ИСО
Невообразимых размеров свод купола, за пределами которого неустанно, беспрерывно льют кислотные дожди, устланного металлическими пластинами и изъеденного бороздками труб, будто тело артериями, привычно давил над головами людей, сновавших в поисках чего-то, известного только им. И у каждого это «что-то» было своё, настолько сокровенное, что большинство о нём даже не знало — просто металось в хаотичном порядке.
К пологу поднимались эклоги* — огромные, плоские, металлические, хаотично разбросанные в воздухе, густо усыпанные шестигранниками домишек кольца, каждое из которых соединено с соседним бетонными лестницами с высокими поручнями-бортиками. Но между собой их давно уже называют более простым и понятным словом — уровни. Морино поднимается по ступенькам старой замусоренной лестницы на двести четырнадцатую эклогу — самые трущобы, район бедноты, низшего класса и военных с их семьями.
Ибики ставит один из битком набитых бумажных пакетов на мощёное битой уличной плиткой крыльцо, подпирает сапогом — грузным, со сбитыми носками и полустёртой ребристой подошвой. Стучит сбитыми ещё в детстве костяшками пальцев по на удивление ещё не обветшавшей двери. Слышится шлёпание босых ног, мужчина наклоняется и берёт в руку пакет. Раздаётся пара щелчков в замочной скважине и скрип рыжего металла петель, на пороге показывается среднего роста женщина с мокрой головой, кутающаяся в свалявшийся махровый халат.
Ибики проходит в тесный, заставленный всякими мелочами коридор, ставит пакеты на шаткую тумбочку и опускается на маленький, будто сплюснутый, табурет, развязывая шнуровку на военном сапоге. Женщина берёт один из кульков, намереваясь отнести на кухню, но застывает, бросая встревоженный взгляд на потрёпанный рюкзак, который мужчина только сейчас снял с плеча.
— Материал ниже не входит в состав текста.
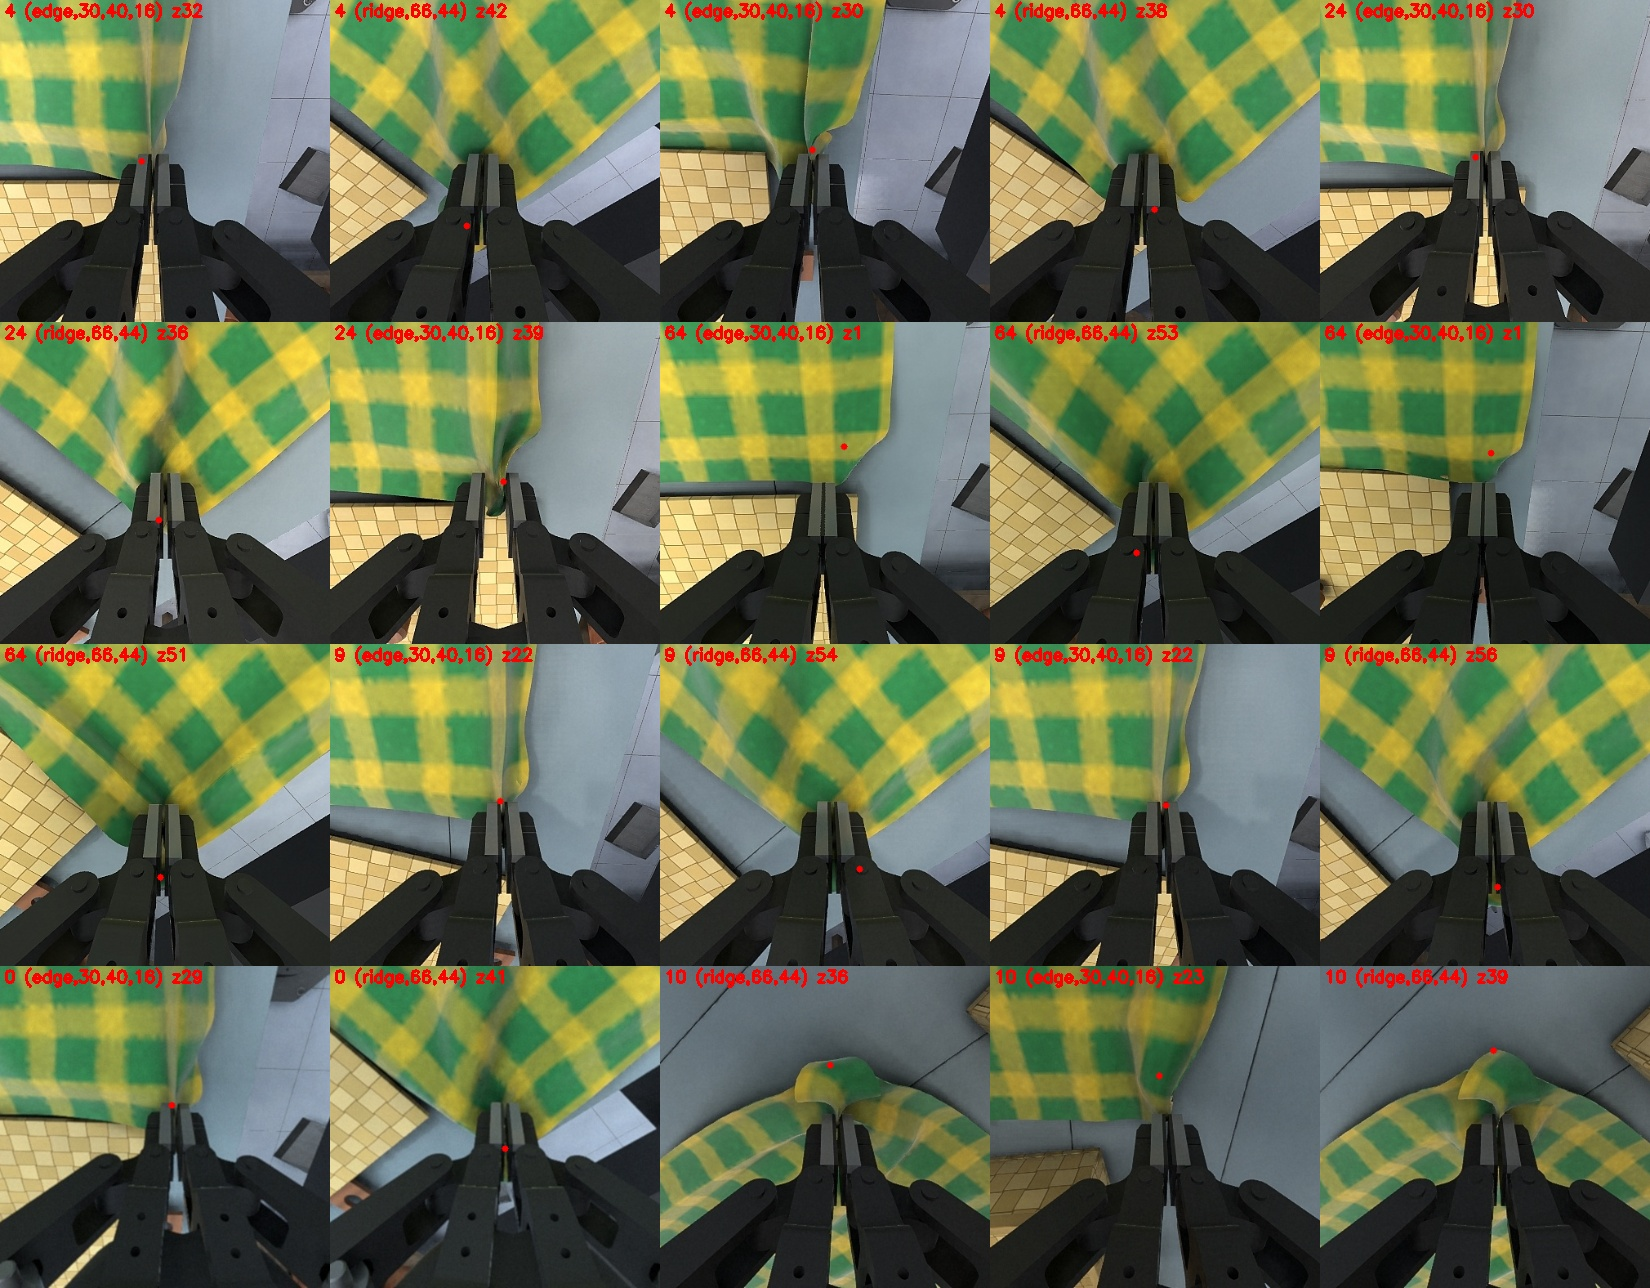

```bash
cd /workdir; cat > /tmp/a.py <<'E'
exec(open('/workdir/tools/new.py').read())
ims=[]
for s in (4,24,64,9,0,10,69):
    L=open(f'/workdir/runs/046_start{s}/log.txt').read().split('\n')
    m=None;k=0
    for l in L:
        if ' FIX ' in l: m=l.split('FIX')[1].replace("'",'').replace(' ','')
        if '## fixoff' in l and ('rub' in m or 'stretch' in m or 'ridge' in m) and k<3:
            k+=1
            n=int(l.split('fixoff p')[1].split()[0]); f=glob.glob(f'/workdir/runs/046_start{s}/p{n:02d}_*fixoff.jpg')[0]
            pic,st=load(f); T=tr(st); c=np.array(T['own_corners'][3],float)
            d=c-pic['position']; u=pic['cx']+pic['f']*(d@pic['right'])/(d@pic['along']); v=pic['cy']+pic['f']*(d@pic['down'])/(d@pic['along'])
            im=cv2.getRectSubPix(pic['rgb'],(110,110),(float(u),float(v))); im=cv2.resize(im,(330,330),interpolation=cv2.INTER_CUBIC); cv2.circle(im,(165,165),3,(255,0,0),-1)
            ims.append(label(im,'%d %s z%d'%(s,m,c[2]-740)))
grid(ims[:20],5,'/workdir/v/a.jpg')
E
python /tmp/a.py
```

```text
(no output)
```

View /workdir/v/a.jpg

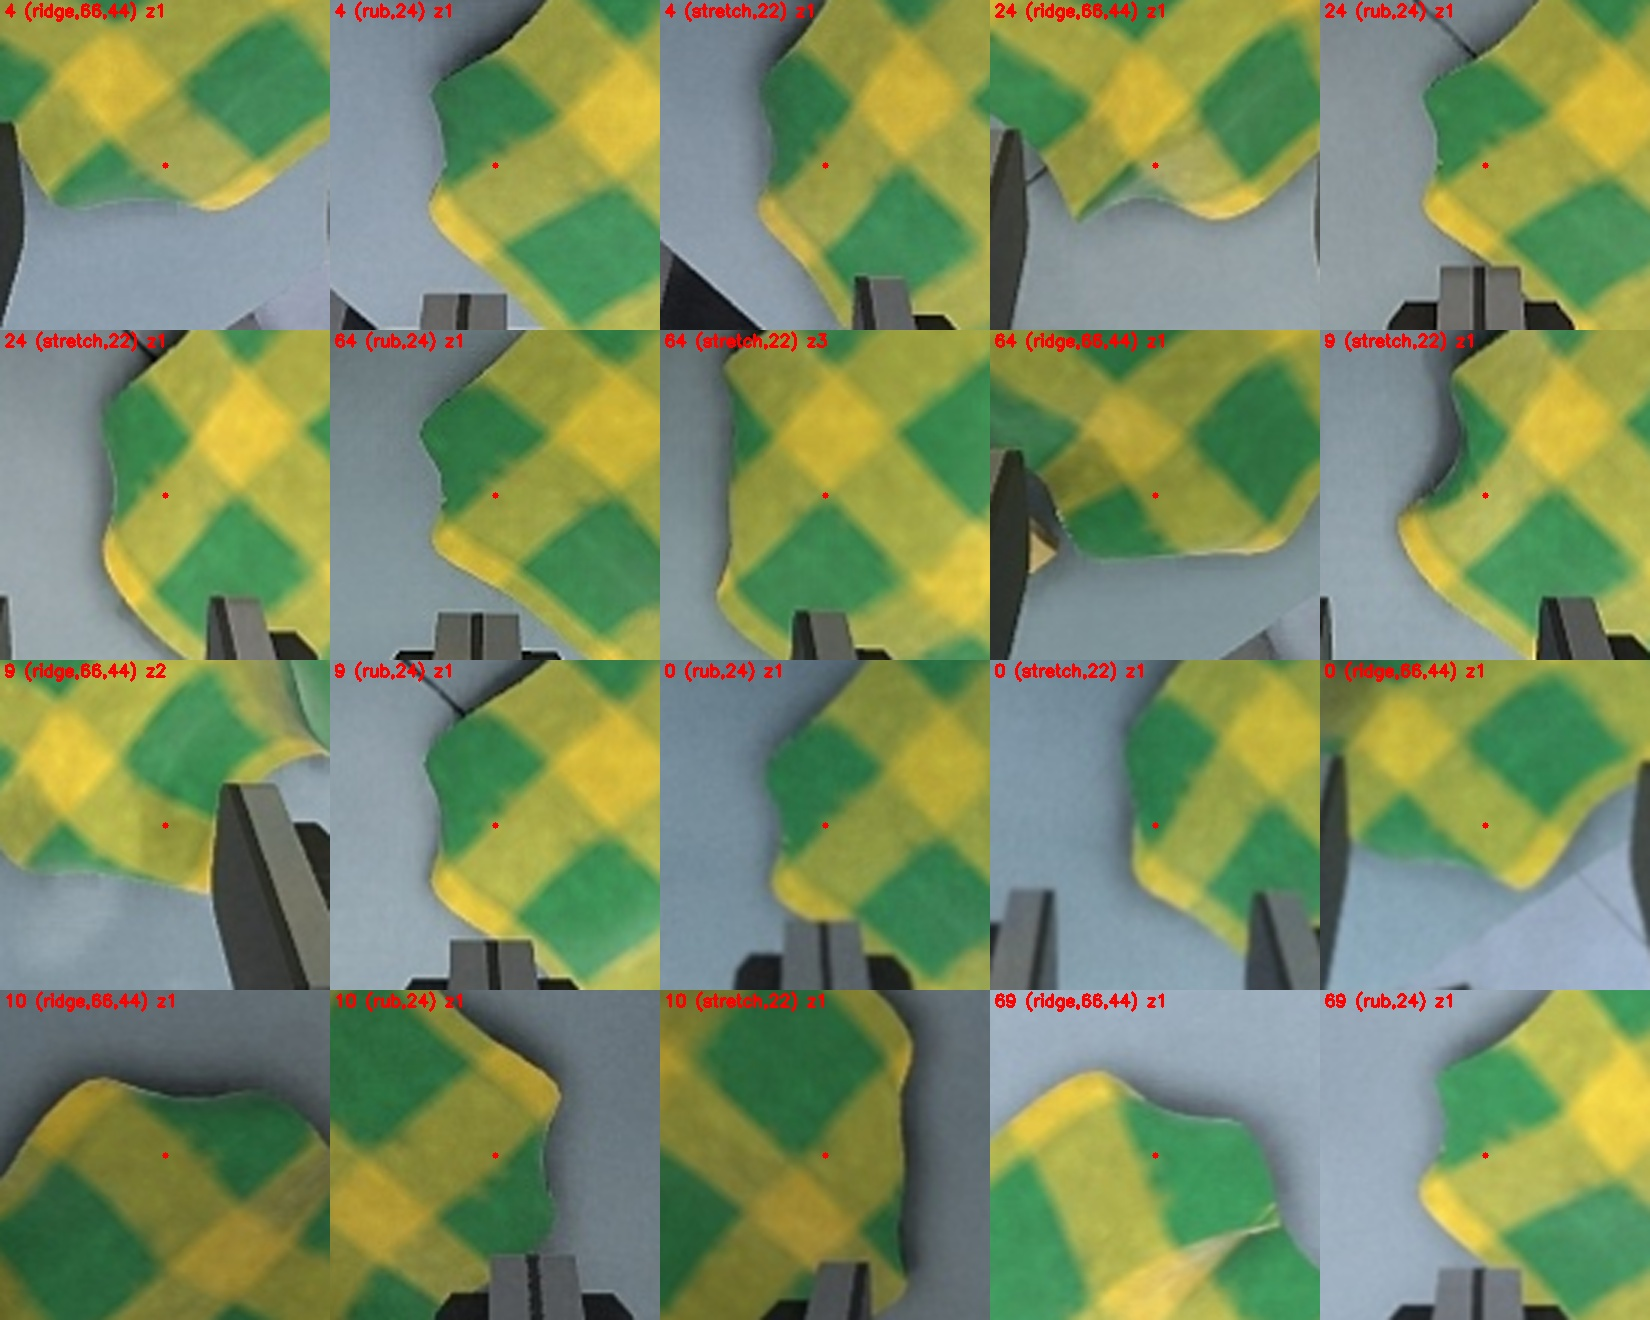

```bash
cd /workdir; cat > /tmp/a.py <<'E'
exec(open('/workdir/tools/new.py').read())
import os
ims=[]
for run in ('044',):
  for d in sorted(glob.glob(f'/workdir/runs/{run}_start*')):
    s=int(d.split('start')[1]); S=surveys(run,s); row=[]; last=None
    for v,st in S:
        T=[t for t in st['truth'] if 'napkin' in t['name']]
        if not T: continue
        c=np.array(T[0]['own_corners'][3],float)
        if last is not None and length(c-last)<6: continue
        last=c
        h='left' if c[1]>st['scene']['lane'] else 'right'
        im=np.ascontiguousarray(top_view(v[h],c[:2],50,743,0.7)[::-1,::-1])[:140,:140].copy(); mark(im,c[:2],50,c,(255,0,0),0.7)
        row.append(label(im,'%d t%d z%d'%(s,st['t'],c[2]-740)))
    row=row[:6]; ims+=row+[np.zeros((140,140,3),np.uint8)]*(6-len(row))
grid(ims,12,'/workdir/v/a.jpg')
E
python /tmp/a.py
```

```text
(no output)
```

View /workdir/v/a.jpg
Влага с волос маленькими бисеринками падает на линолеум, скатывается по шее, ныряя под ворот, и от наклона вниз — по припухлостям щёк и острым угловатым скулам.
— Я уже оттуда, — хрипит Ибики и прокашливается.
Куренай торопливо берёт пакет и идёт в направлении кухни, часто шлёпая босыми ногами. Мужчина делает глубокий вдох и закрывает глаза — он вернулся под купол больше часа назад, но до сих пор не может полностью приспособиться к ИСО*: голова кружится, перед глазами пятна — жёлтые, чёрные и фиолетовые, маленькие и большие, но все как один — кривые, расползшиеся кляксы.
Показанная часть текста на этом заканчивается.